Выбрать главу

Как только между деревьями показался просвет, указывающий на близость лагеря разбойников, приказал отряду рассыпаться по лесу, охватывая расположившийся на отдых харцызов со всех сторон. А сам подобрался поближе и, притаившись за деревом, стал внимательно осматривать бивак.

Ощущая себя в полной безопасности, степняки расположились со всем удобством, которое только можно обеспечить себе посреди дикой чащи. Выбрали уютное и сухое место на полянке, образовавшейся после падения десятка исполинских стволов. Стреножили коней, развели три огнища, над которыми на вертелах жарились освежеванные туши.

Смех и визг доносились от самого дальнего костра. Там, дюжина степняков, забавлялась с несколькими пленницами. Девушкам завязали над головой подолы платьев и взяв в круг, бесцеремонно ощупывали и щипали. Бедняжки изо всех сил старались увернутся из мужских рук, но, судя по отчаянному и непрерывному визгу, им это не удавалось. Безжалостная забава. Одно утешало — если разбойники веселятся так, значит лишь распаляются, и до изнасилования еще не дошло. Обойдется испугом да синяками.

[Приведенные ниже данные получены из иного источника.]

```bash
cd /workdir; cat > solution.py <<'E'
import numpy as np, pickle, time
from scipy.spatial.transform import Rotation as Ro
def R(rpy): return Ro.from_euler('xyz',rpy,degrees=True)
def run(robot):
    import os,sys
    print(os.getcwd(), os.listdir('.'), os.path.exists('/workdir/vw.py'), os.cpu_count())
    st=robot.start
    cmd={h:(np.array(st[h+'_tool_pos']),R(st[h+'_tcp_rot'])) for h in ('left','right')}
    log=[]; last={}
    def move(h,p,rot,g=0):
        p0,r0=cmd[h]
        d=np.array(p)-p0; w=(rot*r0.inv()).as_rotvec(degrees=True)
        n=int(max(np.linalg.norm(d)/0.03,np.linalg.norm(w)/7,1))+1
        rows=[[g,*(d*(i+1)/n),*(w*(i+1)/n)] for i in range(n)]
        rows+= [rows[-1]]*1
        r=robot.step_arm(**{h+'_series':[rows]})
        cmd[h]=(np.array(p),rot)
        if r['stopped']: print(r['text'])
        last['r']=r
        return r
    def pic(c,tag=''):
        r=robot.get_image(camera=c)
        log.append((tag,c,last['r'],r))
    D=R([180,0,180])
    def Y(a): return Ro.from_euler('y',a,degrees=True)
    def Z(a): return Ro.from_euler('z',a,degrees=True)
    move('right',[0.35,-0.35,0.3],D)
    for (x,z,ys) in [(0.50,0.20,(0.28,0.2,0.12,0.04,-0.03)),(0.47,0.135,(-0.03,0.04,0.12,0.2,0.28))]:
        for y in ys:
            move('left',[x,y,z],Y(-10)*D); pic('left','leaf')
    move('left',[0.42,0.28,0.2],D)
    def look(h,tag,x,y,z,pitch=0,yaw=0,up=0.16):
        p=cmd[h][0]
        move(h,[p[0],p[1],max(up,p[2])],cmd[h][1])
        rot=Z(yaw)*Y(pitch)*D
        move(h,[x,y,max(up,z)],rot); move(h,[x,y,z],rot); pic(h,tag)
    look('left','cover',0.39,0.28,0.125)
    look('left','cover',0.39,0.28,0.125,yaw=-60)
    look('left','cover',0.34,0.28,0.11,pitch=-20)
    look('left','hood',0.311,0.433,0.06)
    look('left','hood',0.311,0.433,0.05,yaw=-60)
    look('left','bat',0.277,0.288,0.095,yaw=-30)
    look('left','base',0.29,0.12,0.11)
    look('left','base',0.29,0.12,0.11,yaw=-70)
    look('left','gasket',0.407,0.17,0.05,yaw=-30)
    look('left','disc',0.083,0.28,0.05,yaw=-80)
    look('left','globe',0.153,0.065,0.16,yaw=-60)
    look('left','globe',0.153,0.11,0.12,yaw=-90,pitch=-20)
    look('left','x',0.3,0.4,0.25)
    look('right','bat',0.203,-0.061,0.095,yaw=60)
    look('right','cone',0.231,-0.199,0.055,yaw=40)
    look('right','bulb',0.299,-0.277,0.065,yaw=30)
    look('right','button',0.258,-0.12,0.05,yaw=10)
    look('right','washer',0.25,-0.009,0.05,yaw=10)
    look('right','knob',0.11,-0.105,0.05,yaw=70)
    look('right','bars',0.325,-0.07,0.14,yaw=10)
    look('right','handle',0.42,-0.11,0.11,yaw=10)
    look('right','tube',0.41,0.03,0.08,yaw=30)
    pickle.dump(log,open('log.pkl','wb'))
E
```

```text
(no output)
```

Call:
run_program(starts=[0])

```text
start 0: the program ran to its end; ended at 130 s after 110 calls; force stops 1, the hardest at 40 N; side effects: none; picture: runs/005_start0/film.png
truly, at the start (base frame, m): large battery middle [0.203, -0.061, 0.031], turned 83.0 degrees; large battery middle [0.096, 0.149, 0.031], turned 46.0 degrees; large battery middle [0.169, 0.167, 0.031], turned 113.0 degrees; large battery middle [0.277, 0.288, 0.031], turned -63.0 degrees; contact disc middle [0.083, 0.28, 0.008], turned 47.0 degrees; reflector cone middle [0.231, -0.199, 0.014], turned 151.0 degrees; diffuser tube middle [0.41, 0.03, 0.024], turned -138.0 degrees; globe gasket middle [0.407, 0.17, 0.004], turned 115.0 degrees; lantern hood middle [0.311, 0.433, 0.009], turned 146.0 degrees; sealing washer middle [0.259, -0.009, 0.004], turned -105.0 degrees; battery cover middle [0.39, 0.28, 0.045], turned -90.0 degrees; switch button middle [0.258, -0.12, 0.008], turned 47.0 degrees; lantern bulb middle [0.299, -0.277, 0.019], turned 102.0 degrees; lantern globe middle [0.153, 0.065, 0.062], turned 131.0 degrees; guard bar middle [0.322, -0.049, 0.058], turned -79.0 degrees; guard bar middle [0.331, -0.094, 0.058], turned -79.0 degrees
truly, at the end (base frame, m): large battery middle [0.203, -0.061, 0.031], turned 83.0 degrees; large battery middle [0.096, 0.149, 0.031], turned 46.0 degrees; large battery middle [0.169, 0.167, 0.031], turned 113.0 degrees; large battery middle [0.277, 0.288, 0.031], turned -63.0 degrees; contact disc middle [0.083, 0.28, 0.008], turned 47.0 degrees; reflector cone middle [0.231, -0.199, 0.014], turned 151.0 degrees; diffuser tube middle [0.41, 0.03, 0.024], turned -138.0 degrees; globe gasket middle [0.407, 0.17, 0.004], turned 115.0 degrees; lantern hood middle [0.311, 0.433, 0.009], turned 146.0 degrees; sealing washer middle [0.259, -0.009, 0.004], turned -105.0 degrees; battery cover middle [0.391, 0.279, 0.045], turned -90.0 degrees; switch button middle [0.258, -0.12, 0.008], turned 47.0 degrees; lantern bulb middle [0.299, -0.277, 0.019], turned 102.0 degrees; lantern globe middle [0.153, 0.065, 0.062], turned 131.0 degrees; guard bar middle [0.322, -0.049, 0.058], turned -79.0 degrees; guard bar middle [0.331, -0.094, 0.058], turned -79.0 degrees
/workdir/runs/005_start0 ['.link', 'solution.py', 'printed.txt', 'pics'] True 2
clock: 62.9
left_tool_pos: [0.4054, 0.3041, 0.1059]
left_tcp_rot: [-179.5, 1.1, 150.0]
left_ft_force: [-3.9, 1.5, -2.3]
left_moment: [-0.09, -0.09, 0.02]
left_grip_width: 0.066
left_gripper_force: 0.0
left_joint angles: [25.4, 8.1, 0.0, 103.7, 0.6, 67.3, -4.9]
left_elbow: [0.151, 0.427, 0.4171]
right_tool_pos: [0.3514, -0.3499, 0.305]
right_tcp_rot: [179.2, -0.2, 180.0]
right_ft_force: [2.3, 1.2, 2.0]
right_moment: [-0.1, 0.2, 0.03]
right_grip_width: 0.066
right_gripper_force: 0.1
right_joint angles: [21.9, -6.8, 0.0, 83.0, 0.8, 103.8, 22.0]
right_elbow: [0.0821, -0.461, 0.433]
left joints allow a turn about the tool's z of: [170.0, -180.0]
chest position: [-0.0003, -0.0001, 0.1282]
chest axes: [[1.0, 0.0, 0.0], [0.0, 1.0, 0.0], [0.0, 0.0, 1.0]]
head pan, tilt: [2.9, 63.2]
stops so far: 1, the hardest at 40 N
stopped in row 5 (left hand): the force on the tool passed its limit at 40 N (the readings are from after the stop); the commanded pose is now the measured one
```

Сосчитать харцызов точнее мне не удалось, поскольку круг то сжимался, то раздавался в стороны, впуская новых участников забавы. Остальные, я насчитал еще два десятка, толпились у ссыпанного в кучу награбленного. Трое — поддерживали огонь, следили за жарящимся мясом и наблюдали за общим весельем.

‍​‌‌​​‌‌‌​​‌​‌‌​‌​​​‌​‌‌‌​‌‌​​​‌‌​​‌‌​‌​‌​​​‌​‌‌‍

Неожиданно, одна из пленниц завизжала совсем уж отчаянно, видимо, кто-то из самых горячих потерял терпение, и забава перешла в следующую стадию. Крик этот указал, что дольше ждать нельзя, и стал сигналом к действию. Наплевав на планы окружения и безопасного истребления разбойников из засады, я выхватил саблю и с криком: «Бей чехов!», — выпрыгнул на поляну.

Ярость, обуявшая была столь велика, что двоих степняков я зарубил сходу. Раньше, чем они успели понять, что среди них кто-то чужой. А затем на лесной полянке сталь зазвенела в танце смерти...

Любой грамотный командир скажет, что я должен был не в свалку лезть, а руководить сражением, но в этот миг мне было наплевать на всю военную науку. Я хотел боя, я жаждал крови! Меня слишком долго убеждали в том, что врага надо прощать. Мол, он не понимает, что творит, а мы не должны быть такими же... мы же люди, гуманисты… И я почти поверил. Но, теперь, шагнув на эту полянку с оголенной саблей в руке, словно прозрел. Никакой пощады! Взявший в руки меч, сам избрал свой путь в могилу. Надо лишь помочь ему пройти эту дорогу поскорее!

Плавным, скользящим движением я приближался к противнику, делал молниеносный выпад острием в горло или пах и, уходя с линии возможной атаки, разворачивался вприсядку на опорной ноге, одновременно высвобождая клинок. А уже в следующее мгновение скользил навстречу очередной жертве. Доставал ее круговым, режущим движением и шел дальше. Когда харцызы опомнились и, схватившись за оружие, бросились на меня всей толпой, я больше не колол, это отнимало время, а только подрезал сухожилия, оставляя за спиной воющих от боли, беспомощных врагов.

На некоторое время меня задержал седой харцыз со страшным, рваным шрамом поперек лица. Он оказался достаточно ловким воином, хорошо владеющим саблей, но сейчас, когда мое тело превратилось в смертоносный смерч из мышц и стали, весь опыт и искусство харцыза ничего не стоили. С таким же успехом можно было пытаться остановить голыми руками винт вертолета на форсаже.

Я быстрым финтом заплел его саблю как для выдергивания, и когда атаман разбойников умело напряг кисть руки, чтобы удержать оружие, перевел клинок в горизонталь, и нежданным тычком, используя длину руки, как шпагой, кольнул разбойника в ямку на шее. Он наверняка успел удивиться, но и только... Жизнь уже стремительно покидала сильное тело с каждым всплеском густой, почти черной крови.

Окончательный разгром ватаги довершили стражники моего отряда. У этих волкодавов имелся свой счет к степным волкам. Не ушел ни один. Но, ни один и пощады не просил. Дрались до последнего издыхания. Если б не мой транс — многим довелось бы вернуться в замок поперек седла.

Переведя дыхания и придя после лихорадки боя к нормальному восприятию мира, я заметил несоответствие числа виденных мною убитых в Песьем Логе мужчин всего лишь с тремя освобожденными пленницам. Поэтому поманил к себе десятника.